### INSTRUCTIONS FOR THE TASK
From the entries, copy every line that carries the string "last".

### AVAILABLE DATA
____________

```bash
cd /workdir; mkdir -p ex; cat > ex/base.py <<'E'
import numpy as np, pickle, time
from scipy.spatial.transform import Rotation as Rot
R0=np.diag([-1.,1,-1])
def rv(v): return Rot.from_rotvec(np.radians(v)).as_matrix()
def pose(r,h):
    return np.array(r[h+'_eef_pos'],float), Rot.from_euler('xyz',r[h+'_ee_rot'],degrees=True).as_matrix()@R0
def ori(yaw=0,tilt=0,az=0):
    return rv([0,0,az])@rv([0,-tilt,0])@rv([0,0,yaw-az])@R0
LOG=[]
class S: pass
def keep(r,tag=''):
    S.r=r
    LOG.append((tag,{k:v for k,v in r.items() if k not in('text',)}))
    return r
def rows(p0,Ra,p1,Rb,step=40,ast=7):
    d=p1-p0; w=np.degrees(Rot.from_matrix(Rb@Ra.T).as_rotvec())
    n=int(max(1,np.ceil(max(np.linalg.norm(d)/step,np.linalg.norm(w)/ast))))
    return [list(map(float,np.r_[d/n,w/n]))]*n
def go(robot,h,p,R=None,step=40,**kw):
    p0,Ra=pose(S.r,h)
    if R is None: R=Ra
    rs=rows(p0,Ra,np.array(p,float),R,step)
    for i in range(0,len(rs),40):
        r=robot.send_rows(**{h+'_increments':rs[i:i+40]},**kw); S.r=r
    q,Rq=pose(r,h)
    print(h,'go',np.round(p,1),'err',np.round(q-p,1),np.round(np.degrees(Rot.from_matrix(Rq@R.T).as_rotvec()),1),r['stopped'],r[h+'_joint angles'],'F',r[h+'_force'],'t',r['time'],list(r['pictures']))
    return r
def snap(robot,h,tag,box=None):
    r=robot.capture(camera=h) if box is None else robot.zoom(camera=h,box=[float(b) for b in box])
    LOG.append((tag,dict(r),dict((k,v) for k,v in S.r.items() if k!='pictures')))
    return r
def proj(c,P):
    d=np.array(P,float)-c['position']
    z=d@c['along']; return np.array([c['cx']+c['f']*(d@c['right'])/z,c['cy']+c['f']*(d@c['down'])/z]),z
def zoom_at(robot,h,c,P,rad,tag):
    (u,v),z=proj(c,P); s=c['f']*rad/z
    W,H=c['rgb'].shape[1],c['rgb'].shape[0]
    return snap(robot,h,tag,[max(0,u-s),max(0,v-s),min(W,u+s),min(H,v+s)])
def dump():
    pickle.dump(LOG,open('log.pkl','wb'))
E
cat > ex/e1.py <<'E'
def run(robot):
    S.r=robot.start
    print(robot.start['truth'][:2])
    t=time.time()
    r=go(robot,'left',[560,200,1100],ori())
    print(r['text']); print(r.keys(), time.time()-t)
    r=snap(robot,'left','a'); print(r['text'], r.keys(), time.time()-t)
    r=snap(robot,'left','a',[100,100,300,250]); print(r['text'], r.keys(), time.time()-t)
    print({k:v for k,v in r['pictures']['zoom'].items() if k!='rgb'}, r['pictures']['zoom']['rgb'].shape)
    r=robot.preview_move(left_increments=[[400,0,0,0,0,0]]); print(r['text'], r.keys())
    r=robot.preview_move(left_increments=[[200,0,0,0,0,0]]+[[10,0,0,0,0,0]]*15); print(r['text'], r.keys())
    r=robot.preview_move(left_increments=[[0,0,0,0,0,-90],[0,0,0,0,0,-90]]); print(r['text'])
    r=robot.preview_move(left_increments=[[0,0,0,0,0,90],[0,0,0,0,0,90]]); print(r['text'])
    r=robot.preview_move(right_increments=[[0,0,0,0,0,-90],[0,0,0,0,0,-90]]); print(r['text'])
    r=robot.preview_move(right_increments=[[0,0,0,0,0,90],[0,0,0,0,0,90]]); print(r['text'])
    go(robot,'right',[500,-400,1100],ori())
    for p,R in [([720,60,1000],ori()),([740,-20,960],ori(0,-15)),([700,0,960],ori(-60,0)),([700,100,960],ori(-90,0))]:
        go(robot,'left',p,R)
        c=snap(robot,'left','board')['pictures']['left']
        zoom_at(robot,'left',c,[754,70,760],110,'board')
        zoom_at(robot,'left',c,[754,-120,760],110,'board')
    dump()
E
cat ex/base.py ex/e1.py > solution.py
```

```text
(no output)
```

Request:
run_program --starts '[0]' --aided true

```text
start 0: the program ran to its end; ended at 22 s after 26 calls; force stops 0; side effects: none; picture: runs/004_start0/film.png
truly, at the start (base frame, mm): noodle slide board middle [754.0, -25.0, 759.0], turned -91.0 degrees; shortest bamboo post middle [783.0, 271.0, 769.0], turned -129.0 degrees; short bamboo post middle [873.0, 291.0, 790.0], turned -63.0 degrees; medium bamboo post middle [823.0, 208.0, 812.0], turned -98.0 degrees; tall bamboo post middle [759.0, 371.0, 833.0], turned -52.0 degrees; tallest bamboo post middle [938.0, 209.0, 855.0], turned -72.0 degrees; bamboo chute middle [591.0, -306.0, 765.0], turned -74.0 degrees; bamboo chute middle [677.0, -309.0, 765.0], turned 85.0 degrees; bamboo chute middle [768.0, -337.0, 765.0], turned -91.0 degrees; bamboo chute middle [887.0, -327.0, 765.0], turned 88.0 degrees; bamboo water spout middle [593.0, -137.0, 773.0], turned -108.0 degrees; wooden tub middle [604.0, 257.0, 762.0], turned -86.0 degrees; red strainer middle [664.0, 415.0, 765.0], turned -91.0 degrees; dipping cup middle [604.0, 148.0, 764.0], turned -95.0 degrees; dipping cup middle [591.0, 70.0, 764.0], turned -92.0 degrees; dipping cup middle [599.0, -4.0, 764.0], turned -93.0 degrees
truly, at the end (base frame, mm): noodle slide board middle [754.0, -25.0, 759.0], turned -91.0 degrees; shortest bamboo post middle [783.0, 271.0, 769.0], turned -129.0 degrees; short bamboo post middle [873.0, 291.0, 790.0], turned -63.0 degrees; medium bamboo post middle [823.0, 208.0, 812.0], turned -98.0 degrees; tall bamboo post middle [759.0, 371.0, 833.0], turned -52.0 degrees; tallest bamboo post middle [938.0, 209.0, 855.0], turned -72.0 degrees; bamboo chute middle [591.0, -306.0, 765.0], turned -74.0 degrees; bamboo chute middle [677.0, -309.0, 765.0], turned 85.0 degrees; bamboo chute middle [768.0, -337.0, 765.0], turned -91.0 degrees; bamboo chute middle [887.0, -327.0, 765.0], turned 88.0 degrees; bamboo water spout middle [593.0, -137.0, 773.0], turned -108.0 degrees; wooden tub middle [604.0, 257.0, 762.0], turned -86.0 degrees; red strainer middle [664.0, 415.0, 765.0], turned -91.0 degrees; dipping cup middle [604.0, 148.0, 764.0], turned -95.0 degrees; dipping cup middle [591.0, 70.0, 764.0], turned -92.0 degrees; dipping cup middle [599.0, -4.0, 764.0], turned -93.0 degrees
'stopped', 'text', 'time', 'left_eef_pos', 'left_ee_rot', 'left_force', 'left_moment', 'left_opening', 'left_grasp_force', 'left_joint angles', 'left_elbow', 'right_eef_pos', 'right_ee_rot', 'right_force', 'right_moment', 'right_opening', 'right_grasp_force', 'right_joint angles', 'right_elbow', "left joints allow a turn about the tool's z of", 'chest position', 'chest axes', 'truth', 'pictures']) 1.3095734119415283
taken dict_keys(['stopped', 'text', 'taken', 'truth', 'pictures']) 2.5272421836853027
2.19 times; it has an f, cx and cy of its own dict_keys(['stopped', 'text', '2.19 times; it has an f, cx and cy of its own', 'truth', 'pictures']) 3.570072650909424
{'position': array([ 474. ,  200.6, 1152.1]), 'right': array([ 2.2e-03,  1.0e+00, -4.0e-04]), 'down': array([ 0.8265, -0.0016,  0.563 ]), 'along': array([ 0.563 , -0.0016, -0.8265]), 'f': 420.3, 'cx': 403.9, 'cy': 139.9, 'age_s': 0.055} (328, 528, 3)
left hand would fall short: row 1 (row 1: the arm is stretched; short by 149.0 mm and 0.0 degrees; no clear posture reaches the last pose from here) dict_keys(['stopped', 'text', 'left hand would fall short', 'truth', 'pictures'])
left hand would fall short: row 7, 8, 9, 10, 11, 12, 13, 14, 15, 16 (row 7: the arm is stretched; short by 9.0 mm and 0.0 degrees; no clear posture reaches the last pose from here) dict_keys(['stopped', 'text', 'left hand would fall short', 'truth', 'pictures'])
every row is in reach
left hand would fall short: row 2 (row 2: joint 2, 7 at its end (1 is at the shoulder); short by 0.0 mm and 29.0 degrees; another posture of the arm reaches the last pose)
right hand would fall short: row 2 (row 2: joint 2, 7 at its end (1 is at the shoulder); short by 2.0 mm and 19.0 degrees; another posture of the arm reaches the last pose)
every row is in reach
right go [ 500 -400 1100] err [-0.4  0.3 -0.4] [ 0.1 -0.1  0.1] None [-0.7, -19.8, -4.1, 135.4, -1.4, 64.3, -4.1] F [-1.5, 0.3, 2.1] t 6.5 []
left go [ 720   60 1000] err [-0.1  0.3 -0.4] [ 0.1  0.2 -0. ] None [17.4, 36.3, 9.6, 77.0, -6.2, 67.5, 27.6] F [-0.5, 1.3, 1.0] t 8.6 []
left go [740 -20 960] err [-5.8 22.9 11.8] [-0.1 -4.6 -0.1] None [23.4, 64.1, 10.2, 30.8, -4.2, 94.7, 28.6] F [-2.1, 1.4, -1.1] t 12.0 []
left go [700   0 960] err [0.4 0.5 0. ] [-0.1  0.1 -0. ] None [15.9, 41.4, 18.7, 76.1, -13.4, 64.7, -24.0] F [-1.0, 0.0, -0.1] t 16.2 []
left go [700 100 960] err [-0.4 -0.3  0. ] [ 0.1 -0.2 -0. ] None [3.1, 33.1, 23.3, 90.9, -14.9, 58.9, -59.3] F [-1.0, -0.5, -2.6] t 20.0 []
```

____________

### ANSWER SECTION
left hand would fall short: row 1 (row 1: the arm is stretched; short by 149.0 mm and 0.0 degrees; no clear posture reaches the last pose from here) dict_keys(['stopped', 'text', 'left hand would fall short', 'truth', 'pictures'])
left hand would fall short: row 7, 8, 9, 10, 11, 12, 13, 14, 15, 16 (row 7: the arm is stretched; short by 9.0 mm and 0.0 degrees; no clear posture reaches the last pose from here) dict_keys(['stopped', 'text', 'left hand would fall short', 'truth', 'pictures'])
left hand would fall short: row 2 (row 2: joint 2, 7 at its end (1 is at the shoulder); short by 0.0 mm and 29.0 degrees; another posture of the arm reaches the last pose)
right hand would fall short: row 2 (row 2: joint 2, 7 at its end (1 is at the shoulder); short by 2.0 mm and 19.0 degrees; another posture of the arm reaches the last pose)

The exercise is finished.